Understanding Intersectionality
Definition of intersectionality
Intersectionality is a framework for understanding how a person's multiple social identities overlap to create unique experiences of both privilege and oppression. Legal scholar Kimberlรฉ Crenshaw coined the term in 1989 to describe how existing anti-discrimination law failed Black women specifically. Courts could recognize race discrimination or gender discrimination, but not the distinct experience of facing both at the same time. Crenshaw argued that you can't fully understand someone's position in society by looking at just one identity category in isolation.
A few core principles define the framework:
- Social identities like race, gender, and class are interconnected. Examining any one of them alone gives you an incomplete picture.
- A single person can experience privilege through some identities and oppression through others, simultaneously.
- Systems of oppression (racism, sexism, classism) are interlocking and mutually reinforcing, not separate forces that just happen to coexist.
- Individual experiences are complex and varied, even among people who share one identity category.

Application to Chicanx and Latinx experiences
Chicanx and Latinx communities are not monolithic. A person's experience within these communities is shaped by the intersection of race, ethnicity, gender, class, immigration status, language, and more. Intersectionality pushes back against the tendency to treat "Latinx" as a single, uniform experience.

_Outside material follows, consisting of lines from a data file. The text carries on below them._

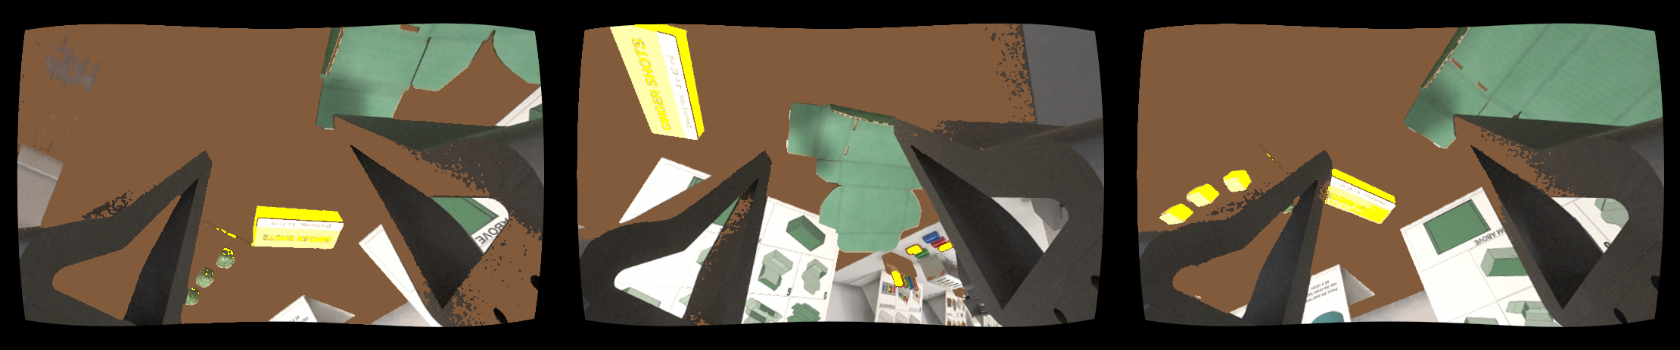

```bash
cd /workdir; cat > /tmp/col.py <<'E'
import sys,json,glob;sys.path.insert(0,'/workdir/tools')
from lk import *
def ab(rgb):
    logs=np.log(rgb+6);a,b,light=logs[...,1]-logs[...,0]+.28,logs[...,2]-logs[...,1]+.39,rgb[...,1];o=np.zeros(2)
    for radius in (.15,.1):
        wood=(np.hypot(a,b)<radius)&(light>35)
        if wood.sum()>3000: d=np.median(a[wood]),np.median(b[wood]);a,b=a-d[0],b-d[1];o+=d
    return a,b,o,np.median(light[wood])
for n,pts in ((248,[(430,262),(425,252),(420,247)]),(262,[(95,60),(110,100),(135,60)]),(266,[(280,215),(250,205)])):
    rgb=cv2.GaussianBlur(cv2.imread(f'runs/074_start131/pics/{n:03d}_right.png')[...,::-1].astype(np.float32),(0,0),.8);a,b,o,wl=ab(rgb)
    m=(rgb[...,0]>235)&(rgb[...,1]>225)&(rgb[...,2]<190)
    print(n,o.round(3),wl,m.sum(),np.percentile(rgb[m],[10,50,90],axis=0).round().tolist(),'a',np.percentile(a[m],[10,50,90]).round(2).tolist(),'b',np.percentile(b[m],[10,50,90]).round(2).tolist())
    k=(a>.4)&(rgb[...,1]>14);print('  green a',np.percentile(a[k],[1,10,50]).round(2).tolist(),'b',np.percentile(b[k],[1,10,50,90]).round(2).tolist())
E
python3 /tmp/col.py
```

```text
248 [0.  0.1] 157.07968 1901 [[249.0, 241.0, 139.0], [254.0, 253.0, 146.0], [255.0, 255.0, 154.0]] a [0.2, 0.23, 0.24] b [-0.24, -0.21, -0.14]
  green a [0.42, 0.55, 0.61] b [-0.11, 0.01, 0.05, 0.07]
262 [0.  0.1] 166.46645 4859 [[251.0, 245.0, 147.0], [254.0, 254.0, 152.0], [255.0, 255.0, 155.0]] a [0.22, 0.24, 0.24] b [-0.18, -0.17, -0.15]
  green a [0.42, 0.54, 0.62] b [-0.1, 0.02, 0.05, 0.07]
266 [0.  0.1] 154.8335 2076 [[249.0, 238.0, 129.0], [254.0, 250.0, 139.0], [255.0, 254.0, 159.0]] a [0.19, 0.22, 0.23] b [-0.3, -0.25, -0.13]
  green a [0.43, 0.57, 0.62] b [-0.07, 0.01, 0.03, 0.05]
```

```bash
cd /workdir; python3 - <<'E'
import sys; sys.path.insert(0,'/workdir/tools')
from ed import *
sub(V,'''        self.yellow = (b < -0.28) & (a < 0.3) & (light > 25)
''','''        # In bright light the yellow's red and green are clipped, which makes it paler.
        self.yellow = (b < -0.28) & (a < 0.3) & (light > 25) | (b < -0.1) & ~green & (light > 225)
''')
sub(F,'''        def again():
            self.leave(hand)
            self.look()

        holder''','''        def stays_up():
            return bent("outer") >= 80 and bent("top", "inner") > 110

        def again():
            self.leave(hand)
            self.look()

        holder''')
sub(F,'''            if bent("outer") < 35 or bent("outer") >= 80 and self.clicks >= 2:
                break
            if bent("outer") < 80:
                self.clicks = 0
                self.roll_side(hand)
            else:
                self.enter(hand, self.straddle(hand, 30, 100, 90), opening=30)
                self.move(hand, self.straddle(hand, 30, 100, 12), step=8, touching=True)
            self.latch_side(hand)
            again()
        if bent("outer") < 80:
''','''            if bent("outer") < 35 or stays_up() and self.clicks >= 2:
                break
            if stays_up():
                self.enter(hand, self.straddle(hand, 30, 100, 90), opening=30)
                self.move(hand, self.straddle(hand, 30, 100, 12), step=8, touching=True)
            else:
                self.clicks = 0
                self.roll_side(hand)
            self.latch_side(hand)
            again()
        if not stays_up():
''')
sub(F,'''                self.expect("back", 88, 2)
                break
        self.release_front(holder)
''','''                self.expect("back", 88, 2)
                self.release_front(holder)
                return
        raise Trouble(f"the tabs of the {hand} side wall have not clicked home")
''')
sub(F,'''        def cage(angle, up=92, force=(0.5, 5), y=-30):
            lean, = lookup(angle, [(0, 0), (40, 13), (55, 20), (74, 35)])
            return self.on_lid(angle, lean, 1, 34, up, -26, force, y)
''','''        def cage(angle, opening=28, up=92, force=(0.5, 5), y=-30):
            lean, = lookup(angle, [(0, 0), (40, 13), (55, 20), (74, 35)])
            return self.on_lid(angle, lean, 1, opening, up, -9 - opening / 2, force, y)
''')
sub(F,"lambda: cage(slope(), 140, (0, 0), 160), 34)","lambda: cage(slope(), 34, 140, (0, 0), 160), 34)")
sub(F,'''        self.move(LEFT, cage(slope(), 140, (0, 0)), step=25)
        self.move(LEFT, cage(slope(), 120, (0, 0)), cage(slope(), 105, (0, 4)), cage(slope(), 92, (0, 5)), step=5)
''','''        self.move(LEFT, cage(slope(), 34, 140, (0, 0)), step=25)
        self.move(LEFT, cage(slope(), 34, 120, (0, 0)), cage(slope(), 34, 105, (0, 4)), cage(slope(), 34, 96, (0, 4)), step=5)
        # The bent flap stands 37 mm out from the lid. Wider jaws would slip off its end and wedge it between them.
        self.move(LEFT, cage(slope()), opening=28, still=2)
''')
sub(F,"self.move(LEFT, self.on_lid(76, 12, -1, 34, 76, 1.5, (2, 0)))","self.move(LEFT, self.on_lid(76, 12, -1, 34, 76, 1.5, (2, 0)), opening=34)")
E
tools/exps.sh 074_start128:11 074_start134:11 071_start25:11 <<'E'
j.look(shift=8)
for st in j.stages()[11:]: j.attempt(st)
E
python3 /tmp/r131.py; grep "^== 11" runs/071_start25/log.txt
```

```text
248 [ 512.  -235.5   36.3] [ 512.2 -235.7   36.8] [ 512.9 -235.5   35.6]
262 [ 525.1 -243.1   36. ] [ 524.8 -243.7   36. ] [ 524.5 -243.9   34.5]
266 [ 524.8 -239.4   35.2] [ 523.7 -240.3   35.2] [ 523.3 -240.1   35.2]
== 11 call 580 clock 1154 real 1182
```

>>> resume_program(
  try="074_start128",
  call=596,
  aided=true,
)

This matters in practice. For example, Afro-Latinx individuals navigate both anti-Black racism and the complexities of Latinx identity in ways that differ significantly from mestizo Latinx individuals. A queer, undocumented Latina faces a different set of barriers than a straight, U.S.-born Latino with citizenship. An intersectional lens makes these distinctions visible rather than flattening everyone into one category.

Intersectionality in Chicanx and Latinx Studies
Intersections of identity in Latinx lives
Race and ethnicity shape access to resources, opportunities, and exposure to discrimination. Within Latinx communities, skin color and perceived race create hierarchies that affect everything from employment prospects to interactions with law enforcement.
Gender and sexuality layer onto racial and ethnic identity in significant ways. Traditional gender frameworks like machismo (expectations of male dominance and toughness) and marianismo (expectations of female purity, self-sacrifice, and devotion) influence the roles and pressures placed on men and women differently. LGBTQ+ Latinx individuals face compounded challenges when homophobia or transphobia intersects with racial and ethnic marginalization.
Class and socioeconomic status interact with every other identity. Access to education, healthcare, and legal resources varies dramatically depending on class position, and that variation is further shaped by race, gender, and documentation status.
Other factors like immigration status, language (English proficiency, Spanish vs. Indigenous languages), and religion add further layers. An indigenous-language-speaking immigrant from Guatemala, for instance, navigates a very different reality than a third-generation Mexican American in the same city.
Importance for Chicanx studies research
Applying an intersectional lens keeps research honest about the diversity within these communities. Without it, scholars risk essentializing Chicanx and Latinx identity, treating millions of people as if they all share the same struggles and perspectives.
Intersectionality also makes research more useful. When you can identify the specific challenges facing a particular subgroup, such as undocumented trans Latinas or working-class Afro-Latinx youth, interventions and policy recommendations become more targeted and effective.
On a broader level, intersectional analysis challenges dominant narratives that center only the most visible or privileged voices within a community. It pushes Chicanx and Latinx studies to develop theories and methods that account for the full range of experiences rather than defaulting to a single story.